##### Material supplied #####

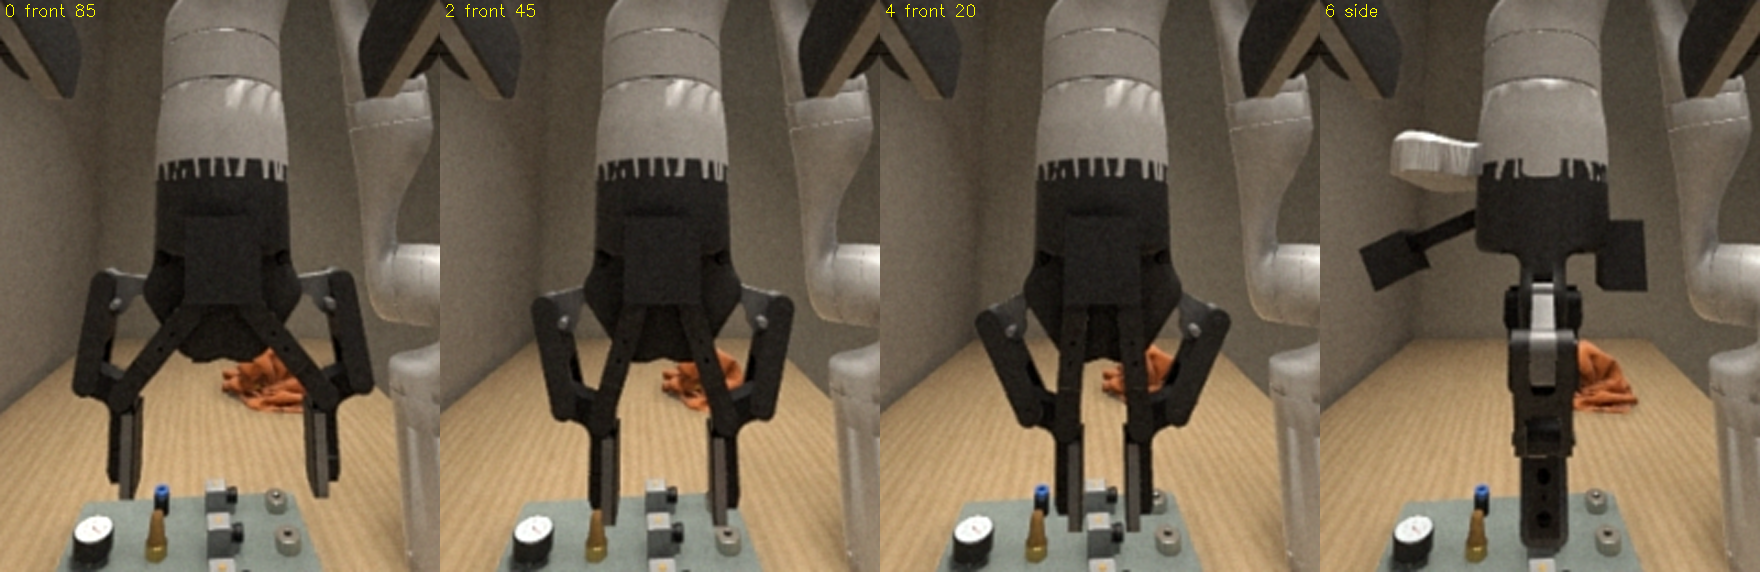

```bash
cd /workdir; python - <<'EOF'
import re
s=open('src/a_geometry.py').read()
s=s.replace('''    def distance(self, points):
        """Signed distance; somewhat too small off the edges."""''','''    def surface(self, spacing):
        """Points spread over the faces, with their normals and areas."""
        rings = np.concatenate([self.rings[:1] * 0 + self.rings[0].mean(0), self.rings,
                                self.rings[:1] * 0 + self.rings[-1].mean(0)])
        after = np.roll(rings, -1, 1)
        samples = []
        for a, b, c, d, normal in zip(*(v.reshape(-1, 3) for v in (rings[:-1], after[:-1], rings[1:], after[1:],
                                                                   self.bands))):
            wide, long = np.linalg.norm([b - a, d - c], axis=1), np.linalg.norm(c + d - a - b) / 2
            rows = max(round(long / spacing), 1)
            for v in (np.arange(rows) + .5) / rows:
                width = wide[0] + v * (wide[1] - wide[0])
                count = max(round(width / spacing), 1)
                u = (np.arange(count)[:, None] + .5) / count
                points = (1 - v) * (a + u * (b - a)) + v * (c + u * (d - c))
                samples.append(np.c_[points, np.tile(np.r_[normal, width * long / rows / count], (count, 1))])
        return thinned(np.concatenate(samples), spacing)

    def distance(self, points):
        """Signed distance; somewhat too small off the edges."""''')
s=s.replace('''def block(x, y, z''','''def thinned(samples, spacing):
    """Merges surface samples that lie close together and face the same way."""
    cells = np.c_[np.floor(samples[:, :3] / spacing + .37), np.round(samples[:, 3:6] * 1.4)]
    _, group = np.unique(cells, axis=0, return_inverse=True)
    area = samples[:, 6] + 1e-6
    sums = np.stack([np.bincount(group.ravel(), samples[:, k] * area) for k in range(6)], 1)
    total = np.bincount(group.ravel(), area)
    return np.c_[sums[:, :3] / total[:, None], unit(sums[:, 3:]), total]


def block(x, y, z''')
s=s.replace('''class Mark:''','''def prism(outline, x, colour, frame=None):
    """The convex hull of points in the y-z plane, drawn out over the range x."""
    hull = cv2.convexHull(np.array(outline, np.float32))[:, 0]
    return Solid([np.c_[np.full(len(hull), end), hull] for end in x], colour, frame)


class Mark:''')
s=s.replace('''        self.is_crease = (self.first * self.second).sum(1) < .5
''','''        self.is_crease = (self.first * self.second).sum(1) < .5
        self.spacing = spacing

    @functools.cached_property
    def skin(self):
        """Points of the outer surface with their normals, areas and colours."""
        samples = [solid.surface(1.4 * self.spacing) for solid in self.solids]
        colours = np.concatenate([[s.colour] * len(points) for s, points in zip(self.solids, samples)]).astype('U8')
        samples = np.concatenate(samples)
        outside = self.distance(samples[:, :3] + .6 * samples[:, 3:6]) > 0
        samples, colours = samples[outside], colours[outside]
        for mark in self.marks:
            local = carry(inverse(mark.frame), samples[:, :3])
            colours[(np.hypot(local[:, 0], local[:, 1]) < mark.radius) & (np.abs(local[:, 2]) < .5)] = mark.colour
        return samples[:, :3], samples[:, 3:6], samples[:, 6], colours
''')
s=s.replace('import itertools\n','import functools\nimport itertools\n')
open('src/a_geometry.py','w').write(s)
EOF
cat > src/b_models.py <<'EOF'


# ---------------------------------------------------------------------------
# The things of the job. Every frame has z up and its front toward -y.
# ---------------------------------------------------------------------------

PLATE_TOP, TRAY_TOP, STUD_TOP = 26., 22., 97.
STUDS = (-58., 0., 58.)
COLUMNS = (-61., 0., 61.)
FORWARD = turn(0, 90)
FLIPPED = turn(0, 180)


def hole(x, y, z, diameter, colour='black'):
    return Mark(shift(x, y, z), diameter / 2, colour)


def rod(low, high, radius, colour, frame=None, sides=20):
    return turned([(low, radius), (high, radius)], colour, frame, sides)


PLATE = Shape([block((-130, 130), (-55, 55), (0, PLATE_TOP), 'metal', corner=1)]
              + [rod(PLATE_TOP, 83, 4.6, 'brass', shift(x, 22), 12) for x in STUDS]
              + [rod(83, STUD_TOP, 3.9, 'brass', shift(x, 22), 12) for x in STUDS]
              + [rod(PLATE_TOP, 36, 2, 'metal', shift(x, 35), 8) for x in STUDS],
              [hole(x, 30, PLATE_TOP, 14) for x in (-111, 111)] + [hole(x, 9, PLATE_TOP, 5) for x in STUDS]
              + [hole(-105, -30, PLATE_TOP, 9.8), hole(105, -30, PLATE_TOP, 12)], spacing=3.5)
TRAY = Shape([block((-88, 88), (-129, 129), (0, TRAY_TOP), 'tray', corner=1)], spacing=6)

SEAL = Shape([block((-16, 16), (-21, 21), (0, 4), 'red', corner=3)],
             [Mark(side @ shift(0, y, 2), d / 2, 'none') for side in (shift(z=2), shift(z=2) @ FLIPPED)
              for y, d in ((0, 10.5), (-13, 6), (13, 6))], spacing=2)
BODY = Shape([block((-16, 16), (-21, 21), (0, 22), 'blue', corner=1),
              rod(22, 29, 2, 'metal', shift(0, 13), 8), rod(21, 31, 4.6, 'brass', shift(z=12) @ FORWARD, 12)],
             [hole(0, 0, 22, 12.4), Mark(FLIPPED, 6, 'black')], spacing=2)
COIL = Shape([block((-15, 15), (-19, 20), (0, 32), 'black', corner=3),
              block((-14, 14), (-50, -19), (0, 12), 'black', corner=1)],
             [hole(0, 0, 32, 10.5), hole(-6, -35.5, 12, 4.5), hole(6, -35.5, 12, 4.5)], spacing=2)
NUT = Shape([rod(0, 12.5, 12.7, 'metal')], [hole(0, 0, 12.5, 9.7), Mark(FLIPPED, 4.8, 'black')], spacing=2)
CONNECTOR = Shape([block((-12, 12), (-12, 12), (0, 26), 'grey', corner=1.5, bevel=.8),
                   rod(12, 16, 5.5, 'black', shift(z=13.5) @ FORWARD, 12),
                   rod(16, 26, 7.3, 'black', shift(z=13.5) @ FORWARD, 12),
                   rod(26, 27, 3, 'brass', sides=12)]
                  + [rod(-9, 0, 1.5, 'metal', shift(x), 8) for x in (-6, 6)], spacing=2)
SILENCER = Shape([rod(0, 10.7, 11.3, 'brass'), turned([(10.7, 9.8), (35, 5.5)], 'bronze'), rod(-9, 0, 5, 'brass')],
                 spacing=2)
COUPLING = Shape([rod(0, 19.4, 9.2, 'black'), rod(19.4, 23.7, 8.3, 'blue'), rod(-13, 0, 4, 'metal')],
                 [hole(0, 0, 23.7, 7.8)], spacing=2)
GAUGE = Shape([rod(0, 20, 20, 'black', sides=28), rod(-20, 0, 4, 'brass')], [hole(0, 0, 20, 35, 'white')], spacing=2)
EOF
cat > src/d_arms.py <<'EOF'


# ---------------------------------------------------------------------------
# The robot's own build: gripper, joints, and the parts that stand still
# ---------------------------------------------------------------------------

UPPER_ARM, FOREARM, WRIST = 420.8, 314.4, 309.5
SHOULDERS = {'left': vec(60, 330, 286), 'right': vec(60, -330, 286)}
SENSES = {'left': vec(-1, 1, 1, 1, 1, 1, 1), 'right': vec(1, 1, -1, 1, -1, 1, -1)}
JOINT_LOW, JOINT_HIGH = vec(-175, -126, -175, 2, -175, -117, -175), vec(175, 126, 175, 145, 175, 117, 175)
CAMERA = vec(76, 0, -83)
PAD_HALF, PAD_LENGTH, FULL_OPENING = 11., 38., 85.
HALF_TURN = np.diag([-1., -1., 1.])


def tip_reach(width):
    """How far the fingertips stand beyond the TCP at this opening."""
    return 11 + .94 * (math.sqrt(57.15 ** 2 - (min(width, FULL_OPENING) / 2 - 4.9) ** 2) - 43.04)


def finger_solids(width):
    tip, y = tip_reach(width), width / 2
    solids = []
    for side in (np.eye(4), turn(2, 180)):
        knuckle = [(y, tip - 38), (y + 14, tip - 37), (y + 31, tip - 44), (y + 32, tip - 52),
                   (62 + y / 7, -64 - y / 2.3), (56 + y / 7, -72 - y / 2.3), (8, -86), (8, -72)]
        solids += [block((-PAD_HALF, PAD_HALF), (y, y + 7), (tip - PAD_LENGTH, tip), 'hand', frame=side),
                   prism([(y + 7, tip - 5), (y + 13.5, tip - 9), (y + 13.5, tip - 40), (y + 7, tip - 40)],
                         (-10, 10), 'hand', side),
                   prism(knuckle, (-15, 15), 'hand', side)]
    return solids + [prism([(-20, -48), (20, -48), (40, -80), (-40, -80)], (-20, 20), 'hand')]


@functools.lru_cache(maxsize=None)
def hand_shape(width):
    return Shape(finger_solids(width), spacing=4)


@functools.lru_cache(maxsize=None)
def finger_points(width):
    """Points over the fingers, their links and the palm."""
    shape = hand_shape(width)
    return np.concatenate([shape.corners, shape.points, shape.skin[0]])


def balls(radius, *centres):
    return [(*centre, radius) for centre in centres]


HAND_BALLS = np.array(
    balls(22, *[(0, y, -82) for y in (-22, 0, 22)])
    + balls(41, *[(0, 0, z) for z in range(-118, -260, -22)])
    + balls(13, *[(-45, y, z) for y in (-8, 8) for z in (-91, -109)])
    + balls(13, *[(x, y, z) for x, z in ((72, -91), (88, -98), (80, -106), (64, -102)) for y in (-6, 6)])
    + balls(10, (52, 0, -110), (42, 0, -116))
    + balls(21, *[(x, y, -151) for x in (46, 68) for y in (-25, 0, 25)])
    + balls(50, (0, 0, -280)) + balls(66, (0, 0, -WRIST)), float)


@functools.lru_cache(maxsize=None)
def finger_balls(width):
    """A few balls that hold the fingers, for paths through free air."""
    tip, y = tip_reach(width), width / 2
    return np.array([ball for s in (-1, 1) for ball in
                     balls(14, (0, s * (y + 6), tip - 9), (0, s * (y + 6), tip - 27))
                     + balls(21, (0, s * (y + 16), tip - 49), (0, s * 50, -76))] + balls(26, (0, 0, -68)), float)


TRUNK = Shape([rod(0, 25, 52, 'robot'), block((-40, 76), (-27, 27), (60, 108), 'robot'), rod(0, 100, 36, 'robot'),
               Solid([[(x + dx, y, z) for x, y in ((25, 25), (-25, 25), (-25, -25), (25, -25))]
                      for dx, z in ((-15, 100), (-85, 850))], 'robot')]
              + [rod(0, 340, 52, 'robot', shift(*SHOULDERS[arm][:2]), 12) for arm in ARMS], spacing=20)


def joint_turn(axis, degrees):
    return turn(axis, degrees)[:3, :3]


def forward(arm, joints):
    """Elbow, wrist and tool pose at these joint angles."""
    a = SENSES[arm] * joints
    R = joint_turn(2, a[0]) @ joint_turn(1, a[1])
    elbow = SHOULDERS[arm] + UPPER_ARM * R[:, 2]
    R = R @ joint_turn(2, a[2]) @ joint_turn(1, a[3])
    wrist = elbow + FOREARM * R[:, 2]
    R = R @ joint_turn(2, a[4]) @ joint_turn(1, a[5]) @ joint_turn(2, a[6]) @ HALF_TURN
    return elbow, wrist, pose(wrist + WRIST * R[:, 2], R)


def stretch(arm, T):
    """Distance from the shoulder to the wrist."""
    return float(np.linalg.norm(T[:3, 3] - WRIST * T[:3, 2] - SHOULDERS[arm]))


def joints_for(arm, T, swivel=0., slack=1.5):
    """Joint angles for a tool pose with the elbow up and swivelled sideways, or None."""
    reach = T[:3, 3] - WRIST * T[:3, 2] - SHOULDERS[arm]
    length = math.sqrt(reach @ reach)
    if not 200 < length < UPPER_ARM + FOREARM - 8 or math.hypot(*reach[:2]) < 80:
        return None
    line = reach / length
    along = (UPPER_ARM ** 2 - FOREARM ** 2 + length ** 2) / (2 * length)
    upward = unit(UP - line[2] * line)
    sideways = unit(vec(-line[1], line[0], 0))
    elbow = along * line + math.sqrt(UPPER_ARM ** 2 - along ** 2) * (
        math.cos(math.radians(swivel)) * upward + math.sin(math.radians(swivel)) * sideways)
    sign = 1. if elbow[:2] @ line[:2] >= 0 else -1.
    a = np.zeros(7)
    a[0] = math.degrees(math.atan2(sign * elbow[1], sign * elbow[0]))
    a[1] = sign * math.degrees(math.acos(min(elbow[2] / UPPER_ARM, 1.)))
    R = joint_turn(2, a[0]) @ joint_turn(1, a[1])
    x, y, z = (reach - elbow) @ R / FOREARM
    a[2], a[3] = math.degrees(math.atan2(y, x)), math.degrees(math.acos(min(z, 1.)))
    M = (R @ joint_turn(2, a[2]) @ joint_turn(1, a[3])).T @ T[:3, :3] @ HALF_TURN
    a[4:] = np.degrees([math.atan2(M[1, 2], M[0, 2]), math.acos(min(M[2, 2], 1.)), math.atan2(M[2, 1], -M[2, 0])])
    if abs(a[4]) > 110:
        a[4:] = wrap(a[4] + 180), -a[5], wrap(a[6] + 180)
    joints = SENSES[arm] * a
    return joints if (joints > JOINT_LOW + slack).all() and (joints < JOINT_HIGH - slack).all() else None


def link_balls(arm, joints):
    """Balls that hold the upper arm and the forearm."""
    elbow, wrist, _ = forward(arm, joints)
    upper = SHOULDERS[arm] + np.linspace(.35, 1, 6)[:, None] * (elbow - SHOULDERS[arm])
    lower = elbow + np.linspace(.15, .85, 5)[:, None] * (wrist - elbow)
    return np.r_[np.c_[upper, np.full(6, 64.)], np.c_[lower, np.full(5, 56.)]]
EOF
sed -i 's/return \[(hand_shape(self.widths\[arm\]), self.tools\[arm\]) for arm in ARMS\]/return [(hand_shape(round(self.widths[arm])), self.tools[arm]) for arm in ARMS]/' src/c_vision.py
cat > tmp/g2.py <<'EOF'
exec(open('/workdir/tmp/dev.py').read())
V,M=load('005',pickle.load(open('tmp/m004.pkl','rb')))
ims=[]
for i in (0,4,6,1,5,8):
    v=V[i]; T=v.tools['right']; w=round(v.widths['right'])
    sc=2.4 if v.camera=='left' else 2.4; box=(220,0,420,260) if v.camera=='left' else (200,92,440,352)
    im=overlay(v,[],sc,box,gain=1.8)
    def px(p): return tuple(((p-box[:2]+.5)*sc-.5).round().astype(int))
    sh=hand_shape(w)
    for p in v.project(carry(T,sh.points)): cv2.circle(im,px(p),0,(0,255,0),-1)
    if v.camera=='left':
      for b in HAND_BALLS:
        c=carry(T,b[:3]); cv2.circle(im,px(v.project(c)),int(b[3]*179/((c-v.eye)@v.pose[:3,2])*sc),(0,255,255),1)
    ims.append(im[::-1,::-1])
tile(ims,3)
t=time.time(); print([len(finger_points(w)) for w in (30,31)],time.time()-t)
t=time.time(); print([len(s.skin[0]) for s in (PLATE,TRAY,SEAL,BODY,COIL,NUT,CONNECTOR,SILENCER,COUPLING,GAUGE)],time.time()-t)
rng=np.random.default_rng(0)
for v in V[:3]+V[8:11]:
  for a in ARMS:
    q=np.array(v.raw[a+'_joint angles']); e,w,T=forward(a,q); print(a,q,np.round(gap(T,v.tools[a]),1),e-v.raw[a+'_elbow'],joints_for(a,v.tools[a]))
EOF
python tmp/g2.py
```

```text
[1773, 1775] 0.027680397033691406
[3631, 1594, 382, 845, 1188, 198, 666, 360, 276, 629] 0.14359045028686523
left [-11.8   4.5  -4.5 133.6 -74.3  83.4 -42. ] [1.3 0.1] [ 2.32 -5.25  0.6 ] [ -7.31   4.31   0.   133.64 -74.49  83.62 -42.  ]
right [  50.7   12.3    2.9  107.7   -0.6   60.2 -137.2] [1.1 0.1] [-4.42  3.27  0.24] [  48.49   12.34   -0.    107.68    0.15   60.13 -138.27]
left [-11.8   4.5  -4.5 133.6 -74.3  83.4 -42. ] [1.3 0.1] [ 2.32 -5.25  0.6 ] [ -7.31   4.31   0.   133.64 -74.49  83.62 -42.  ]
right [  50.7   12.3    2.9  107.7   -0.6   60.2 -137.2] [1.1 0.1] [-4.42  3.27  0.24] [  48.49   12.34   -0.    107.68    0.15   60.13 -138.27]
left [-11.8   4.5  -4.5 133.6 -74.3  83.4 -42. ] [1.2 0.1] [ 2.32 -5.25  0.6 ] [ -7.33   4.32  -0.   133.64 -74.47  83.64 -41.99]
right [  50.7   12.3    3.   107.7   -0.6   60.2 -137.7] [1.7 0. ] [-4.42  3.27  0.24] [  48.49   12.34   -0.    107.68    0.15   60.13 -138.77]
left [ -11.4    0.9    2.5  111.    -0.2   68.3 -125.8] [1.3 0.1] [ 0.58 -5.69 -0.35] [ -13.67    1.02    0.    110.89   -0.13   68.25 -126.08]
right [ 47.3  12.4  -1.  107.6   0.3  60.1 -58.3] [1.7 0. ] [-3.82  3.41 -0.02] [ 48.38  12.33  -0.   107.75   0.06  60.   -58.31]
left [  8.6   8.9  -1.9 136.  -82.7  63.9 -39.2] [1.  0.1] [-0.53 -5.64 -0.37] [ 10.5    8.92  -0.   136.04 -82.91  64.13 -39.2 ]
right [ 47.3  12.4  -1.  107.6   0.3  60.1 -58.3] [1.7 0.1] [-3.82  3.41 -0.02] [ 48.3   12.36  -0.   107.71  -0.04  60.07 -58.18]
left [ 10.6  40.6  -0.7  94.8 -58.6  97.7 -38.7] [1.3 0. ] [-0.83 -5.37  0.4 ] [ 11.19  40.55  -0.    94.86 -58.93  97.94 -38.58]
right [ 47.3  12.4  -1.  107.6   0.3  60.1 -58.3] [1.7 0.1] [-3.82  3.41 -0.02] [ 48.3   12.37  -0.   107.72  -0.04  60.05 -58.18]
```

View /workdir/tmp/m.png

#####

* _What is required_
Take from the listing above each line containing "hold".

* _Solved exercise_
    """A few balls that hold the fingers, for paths through free air."""
    """Balls that hold the upper arm and the forearm."""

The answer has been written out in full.